Yihong Du est Professeure à l'University of New England, Australie.
Titre : Trichotomy dynamics of a free boundary model for biological invasion
Résumé : It is well known that the reaction-diffusion equation (u_t=du_{xx}+f(u)) with compactly supported nonnegative initial functions exhibits trichotomy dynamics for bistable and combustion type (f(u)) ([Zlatos 2006], [Du-Matano 2010]). The same is true for the corresponding Stefan type free boundary problems [Du-Lou 2015]. In this talk, I’ll report some recent work that reveals a rather different type of trichotomy for this reaction-diffusion equation under a new set of free boundary conditions, arising as a model for the invading dynamics of a species with density (u(t,x)) and evolving range ([0,h(t)]).

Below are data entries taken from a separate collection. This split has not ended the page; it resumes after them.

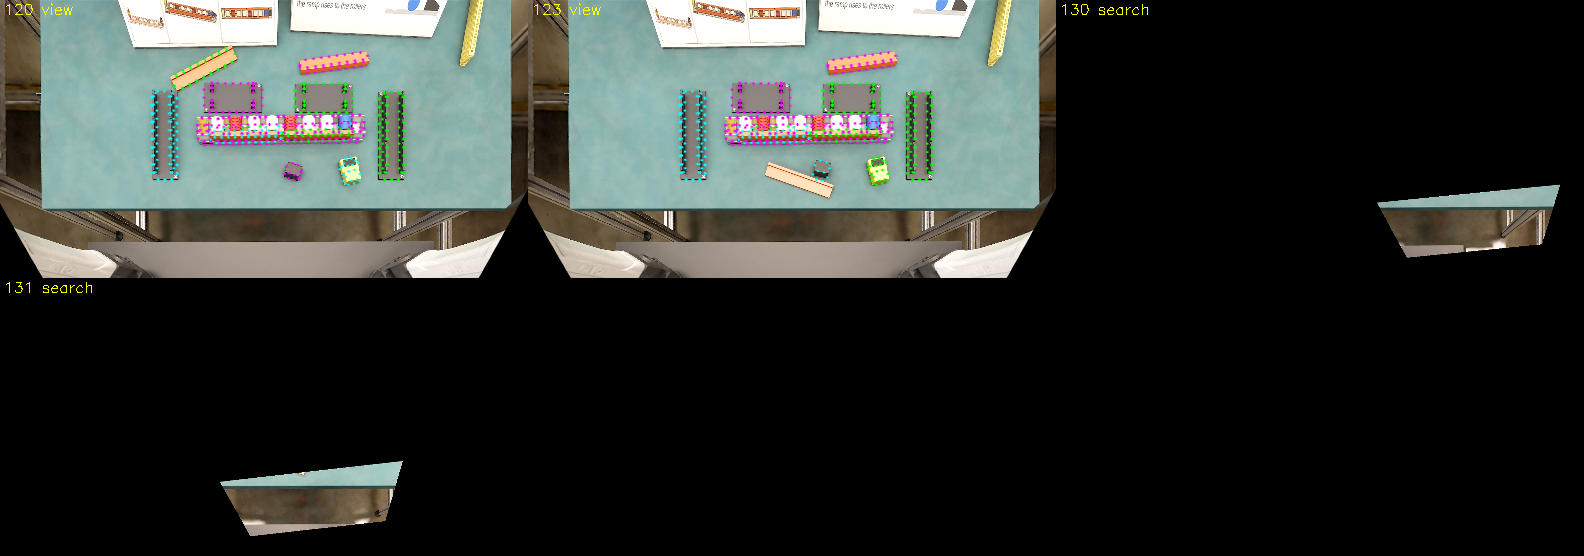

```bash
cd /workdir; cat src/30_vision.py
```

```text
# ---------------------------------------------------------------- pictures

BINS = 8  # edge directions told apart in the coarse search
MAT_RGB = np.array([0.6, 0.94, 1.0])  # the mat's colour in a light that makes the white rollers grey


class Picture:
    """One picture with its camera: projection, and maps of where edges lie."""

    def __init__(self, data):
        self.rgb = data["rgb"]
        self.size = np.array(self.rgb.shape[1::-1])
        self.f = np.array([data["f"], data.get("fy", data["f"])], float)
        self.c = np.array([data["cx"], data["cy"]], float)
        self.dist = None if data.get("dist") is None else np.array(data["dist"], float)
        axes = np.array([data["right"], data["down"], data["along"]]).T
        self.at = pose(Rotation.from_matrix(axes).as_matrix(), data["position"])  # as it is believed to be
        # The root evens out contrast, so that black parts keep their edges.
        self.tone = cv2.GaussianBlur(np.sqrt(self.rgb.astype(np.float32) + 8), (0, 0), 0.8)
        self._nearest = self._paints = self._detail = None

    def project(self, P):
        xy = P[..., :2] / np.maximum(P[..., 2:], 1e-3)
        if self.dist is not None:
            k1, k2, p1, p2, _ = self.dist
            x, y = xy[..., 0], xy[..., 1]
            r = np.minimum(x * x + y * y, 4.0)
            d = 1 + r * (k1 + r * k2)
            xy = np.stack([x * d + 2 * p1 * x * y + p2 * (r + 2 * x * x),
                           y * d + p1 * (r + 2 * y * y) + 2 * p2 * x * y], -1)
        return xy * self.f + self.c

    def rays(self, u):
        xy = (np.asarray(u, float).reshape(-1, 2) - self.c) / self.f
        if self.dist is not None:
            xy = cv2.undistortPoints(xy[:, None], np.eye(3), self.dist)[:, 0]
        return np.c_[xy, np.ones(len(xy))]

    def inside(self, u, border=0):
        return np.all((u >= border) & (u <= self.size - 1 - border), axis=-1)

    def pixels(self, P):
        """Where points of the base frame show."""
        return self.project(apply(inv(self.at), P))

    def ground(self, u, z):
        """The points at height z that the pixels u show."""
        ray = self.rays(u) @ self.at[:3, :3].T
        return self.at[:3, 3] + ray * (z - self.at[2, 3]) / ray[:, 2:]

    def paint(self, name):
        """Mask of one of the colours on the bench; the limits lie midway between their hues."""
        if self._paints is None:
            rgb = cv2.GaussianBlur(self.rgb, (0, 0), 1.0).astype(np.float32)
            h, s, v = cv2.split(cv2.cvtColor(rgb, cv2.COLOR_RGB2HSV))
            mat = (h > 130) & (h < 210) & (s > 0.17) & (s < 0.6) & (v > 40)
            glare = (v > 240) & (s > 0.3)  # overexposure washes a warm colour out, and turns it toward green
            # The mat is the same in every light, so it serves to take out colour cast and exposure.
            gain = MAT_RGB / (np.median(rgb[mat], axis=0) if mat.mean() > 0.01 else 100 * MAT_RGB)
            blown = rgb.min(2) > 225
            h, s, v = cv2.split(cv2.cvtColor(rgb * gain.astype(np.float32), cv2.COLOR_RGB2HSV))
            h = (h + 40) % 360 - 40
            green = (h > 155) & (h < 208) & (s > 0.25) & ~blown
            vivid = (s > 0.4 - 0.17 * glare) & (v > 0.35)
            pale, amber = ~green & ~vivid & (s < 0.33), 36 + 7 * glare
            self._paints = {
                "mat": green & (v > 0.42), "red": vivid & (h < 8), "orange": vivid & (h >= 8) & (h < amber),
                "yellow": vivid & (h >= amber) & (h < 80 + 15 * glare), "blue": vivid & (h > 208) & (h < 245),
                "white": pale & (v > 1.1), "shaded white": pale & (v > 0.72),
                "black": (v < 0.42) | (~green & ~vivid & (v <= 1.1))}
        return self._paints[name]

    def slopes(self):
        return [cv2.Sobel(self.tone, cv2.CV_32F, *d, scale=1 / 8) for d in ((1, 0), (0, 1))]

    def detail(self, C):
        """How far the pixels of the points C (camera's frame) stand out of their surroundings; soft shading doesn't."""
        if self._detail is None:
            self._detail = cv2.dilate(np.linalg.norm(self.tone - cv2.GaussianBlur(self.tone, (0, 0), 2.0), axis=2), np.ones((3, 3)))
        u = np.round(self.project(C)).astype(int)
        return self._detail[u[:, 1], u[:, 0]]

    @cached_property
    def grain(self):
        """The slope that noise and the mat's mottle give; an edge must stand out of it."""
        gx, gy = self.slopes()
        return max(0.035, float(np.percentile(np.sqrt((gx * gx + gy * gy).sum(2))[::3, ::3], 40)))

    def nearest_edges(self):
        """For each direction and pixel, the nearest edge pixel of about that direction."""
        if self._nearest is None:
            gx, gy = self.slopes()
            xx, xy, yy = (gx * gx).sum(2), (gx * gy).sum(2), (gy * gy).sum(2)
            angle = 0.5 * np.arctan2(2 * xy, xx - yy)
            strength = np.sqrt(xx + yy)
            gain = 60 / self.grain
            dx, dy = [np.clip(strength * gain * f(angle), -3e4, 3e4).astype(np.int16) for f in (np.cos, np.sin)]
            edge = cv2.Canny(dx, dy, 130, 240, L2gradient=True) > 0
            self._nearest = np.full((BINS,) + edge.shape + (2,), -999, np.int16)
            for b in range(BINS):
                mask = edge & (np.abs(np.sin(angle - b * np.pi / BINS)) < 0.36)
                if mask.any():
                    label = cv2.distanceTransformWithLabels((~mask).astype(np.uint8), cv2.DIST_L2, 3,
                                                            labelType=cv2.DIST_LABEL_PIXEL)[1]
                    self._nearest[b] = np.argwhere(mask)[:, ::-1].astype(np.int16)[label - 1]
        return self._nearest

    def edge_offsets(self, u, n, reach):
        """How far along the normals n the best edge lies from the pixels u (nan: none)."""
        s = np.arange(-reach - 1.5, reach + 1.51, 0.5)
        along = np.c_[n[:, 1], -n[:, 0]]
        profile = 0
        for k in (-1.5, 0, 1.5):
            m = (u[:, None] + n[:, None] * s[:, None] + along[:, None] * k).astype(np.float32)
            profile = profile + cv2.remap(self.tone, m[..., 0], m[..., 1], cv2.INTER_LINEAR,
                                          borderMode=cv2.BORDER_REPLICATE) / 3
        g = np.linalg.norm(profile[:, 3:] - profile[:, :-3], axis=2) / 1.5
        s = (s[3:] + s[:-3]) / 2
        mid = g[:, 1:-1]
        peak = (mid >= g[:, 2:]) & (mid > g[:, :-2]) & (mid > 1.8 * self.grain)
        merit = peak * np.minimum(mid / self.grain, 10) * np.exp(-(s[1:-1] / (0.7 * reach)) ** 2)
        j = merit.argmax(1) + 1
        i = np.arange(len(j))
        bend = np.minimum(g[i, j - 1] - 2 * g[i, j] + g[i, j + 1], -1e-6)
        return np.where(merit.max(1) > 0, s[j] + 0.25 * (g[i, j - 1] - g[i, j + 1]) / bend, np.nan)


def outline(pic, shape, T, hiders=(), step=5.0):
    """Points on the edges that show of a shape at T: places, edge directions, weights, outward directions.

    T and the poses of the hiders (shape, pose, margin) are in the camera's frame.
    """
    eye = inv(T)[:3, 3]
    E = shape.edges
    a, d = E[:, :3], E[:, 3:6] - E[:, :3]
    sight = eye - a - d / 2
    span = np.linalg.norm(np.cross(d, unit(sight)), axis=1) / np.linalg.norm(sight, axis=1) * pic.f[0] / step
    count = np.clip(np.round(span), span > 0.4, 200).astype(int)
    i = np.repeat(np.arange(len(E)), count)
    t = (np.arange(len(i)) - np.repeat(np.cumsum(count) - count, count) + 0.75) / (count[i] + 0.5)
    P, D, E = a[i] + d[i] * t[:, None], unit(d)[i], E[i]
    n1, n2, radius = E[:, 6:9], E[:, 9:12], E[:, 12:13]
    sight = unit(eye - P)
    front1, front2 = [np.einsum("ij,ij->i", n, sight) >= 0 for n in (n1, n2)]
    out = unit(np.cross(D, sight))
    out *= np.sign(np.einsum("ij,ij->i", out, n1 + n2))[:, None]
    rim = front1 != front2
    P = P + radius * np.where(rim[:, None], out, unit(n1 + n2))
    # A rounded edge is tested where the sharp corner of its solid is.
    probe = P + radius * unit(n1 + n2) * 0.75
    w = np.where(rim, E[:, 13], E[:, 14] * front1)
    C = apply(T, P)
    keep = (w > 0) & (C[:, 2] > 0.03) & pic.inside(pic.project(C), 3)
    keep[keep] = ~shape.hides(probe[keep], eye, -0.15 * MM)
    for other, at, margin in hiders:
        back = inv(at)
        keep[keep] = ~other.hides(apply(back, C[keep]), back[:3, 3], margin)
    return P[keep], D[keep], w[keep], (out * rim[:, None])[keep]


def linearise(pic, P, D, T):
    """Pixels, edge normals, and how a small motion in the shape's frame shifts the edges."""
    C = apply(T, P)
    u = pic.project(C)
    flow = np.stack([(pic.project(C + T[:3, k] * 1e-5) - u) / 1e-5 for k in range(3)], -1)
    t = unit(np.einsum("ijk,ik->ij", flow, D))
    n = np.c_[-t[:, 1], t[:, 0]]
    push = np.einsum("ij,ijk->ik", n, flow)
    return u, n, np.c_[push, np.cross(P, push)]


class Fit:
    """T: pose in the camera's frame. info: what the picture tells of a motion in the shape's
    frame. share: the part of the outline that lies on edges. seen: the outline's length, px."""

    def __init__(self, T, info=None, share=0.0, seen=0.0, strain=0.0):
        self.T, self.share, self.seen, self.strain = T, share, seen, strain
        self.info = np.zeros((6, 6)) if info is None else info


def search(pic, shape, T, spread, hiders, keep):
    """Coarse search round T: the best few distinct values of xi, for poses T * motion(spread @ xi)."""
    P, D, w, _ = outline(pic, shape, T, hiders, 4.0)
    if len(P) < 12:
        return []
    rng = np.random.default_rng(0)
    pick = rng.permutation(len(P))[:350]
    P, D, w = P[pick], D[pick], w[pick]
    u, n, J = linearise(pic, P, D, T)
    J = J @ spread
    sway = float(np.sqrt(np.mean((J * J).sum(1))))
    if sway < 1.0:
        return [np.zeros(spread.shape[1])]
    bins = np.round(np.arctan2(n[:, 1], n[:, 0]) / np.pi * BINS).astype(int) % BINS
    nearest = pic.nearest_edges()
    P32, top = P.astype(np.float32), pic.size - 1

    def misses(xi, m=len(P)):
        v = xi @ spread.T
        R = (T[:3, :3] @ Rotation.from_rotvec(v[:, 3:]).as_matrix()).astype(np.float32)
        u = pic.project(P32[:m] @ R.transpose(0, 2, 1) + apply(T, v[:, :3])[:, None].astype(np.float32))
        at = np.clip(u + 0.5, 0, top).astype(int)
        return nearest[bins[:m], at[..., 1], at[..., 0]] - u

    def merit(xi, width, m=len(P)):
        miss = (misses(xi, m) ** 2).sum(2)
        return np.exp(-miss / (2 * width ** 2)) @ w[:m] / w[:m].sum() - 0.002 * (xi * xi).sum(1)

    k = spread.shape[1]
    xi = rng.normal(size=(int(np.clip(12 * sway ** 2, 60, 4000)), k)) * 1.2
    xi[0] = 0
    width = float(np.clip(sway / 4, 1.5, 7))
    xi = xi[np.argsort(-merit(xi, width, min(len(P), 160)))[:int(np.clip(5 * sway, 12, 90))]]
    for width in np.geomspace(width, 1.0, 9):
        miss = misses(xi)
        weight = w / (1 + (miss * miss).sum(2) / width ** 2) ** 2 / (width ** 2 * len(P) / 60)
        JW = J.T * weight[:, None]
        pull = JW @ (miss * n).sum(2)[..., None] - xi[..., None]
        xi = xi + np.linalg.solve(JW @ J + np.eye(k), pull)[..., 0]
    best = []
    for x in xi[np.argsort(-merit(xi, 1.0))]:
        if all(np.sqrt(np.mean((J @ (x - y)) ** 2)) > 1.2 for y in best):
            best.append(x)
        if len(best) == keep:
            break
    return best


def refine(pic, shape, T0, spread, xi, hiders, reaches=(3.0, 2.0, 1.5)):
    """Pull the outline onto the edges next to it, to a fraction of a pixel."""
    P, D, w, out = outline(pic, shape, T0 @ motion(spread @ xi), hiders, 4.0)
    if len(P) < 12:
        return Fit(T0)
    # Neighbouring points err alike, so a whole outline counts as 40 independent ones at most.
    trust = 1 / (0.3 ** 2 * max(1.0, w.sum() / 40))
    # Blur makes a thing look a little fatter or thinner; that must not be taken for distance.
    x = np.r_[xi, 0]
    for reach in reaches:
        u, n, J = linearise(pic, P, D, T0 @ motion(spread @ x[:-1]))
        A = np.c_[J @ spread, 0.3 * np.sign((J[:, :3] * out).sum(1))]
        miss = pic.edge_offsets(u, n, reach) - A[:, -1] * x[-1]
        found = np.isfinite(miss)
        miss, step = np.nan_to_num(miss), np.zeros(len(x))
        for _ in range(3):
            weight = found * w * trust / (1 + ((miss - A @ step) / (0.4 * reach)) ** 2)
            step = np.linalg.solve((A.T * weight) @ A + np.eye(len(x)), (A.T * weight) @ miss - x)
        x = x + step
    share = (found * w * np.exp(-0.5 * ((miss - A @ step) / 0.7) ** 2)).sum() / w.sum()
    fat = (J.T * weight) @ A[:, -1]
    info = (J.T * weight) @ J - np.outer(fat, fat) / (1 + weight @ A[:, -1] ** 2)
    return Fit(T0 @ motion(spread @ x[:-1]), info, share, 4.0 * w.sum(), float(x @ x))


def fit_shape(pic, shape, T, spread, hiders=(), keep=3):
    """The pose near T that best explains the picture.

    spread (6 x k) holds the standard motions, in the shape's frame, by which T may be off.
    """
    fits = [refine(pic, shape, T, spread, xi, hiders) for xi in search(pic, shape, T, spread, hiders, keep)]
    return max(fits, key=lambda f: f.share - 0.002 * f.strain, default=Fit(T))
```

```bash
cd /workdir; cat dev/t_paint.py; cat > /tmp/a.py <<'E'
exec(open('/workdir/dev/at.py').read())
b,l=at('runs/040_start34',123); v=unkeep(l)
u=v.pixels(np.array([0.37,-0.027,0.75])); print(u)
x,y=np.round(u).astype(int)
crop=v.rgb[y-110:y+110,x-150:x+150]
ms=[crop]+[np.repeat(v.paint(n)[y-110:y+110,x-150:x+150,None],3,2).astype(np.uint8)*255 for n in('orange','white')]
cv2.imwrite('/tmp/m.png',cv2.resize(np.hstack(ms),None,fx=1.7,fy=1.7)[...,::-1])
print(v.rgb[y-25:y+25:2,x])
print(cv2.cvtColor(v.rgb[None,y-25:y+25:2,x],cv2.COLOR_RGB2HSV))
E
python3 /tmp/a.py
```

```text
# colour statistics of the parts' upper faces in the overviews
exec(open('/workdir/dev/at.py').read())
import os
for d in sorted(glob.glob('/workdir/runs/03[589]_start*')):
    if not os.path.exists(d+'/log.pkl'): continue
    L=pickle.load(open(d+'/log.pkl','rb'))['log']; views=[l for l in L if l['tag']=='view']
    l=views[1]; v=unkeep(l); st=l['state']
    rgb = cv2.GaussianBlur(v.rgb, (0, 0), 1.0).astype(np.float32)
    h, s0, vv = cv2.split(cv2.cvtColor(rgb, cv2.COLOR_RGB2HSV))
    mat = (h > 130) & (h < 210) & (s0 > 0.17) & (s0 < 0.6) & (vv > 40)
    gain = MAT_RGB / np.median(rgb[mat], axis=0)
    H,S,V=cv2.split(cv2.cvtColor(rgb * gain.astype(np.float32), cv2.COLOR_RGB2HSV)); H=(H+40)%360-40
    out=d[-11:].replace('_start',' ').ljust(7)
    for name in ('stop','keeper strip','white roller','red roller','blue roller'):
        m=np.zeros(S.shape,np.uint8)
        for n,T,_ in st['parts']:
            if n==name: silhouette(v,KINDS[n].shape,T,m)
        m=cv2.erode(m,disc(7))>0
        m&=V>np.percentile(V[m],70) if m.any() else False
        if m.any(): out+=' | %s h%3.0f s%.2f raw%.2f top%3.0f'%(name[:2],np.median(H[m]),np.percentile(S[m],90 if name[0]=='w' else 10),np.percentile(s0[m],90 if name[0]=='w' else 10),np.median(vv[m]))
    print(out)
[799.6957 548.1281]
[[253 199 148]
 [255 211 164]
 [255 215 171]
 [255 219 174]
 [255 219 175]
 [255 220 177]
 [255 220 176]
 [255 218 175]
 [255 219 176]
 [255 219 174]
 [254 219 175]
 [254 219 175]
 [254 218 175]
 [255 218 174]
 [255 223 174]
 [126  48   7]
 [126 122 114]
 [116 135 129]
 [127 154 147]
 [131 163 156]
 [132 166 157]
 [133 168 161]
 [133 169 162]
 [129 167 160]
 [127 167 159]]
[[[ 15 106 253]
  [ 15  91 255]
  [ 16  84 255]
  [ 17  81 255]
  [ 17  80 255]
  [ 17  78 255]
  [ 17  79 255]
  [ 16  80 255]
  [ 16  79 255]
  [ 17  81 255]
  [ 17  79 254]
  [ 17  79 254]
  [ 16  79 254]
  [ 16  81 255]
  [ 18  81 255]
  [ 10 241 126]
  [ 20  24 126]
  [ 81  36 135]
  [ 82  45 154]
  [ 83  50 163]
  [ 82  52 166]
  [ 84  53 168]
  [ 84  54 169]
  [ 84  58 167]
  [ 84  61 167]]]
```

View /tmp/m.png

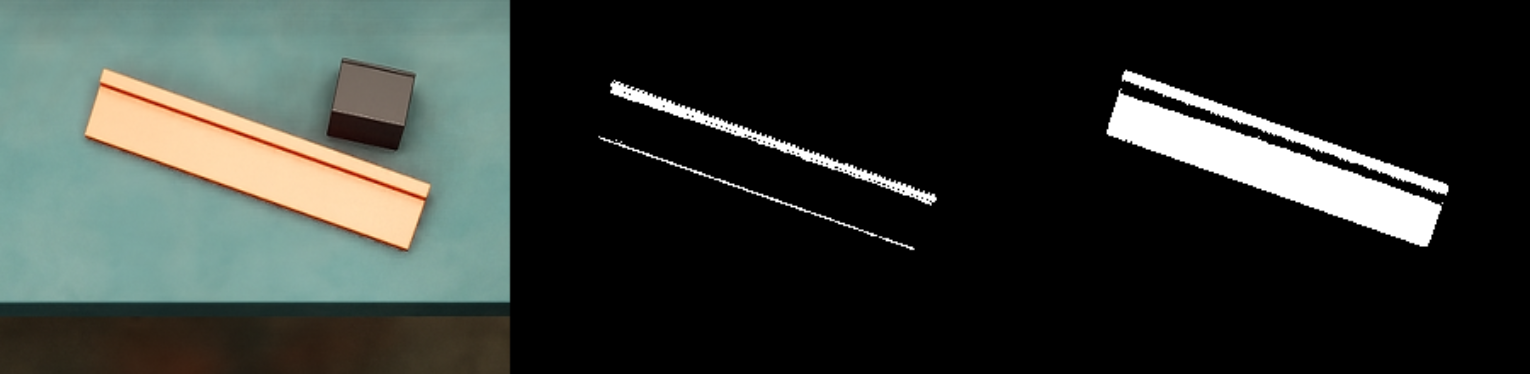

The evolution of the free boundary (x=h(t)) is governed by (h'(t)=-(d/\delta)u_x(t,h(t))) and (u(t,h(t))=\delta\in(\theta_f,1)), with (\theta_f\in[0,1)) uniquely determined by (f), which allow (h(t)) to advance as well as to retreat when time increases. At the fixed boundary (x=0), (u(t,0)=\delta_0\geq 0) represents an intervention. Here (f(u)) may be of monostable, bistable, or combustion type.
In the biologically interesting case (\delta_0<\delta), the long-time dynamics has exactly three scenarios: successful spreading, finite-time vanishing, and a transition state characterized by convergence to the unique stationary solution of the free boundary problem. A notable feature of the model is that it does not enjoy the usual order-preserving property, which is intrinsically linked to several new phenomena.
The talk is based on joint work with Wenjie Ni, Hongkai Cao and Xiaoyan Zhang.